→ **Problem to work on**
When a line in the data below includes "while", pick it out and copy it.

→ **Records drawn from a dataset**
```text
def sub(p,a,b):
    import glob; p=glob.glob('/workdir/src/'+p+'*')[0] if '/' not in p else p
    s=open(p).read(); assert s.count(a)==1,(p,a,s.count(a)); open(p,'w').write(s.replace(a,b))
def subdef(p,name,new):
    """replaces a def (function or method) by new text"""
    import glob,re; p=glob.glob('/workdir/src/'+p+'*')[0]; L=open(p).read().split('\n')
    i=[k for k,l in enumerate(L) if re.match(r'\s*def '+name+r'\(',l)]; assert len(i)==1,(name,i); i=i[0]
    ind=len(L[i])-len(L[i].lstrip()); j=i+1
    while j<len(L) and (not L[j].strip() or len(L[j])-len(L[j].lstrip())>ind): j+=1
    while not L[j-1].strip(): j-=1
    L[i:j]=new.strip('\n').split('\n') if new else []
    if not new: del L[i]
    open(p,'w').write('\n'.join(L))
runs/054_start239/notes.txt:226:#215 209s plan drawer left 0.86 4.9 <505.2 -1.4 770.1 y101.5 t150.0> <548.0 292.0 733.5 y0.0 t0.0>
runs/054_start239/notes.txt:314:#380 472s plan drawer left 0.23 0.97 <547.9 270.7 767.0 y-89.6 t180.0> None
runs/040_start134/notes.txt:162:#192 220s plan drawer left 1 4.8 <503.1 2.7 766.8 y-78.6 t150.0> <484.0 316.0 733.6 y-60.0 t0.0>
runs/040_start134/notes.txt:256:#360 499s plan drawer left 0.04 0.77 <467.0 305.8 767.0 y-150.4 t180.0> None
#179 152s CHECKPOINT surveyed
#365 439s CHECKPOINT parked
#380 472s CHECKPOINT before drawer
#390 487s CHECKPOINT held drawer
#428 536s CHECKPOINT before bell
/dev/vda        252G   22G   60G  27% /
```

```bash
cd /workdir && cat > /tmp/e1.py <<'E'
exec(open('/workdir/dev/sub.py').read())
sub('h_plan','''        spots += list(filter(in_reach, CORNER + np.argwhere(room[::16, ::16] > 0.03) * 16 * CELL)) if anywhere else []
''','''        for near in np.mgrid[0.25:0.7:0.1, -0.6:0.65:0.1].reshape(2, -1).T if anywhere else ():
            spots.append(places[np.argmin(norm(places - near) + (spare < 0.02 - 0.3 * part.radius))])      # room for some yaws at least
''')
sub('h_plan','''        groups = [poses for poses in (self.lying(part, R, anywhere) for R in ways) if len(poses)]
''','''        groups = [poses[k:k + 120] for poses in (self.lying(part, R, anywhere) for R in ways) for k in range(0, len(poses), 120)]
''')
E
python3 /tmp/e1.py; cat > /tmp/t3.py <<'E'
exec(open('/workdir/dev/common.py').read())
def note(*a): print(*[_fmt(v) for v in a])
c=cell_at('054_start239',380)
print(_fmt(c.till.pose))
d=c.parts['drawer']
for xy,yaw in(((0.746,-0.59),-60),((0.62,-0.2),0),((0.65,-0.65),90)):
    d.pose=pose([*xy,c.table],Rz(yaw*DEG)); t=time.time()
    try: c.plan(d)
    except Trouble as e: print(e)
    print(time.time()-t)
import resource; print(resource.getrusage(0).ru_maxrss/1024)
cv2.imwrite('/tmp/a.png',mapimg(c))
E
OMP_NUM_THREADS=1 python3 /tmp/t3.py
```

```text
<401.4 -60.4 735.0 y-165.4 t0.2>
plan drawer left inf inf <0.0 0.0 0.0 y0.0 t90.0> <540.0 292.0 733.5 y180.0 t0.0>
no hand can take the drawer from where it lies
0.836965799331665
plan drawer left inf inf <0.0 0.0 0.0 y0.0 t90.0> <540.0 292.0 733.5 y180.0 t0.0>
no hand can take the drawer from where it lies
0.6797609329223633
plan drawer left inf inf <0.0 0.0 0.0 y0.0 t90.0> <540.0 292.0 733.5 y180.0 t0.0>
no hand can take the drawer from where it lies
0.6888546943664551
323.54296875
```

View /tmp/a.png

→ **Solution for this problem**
    while j<len(L) and (not L[j].strip() or len(L[j])-len(L[j].lstrip())>ind): j+=1
    while not L[j-1].strip(): j-=1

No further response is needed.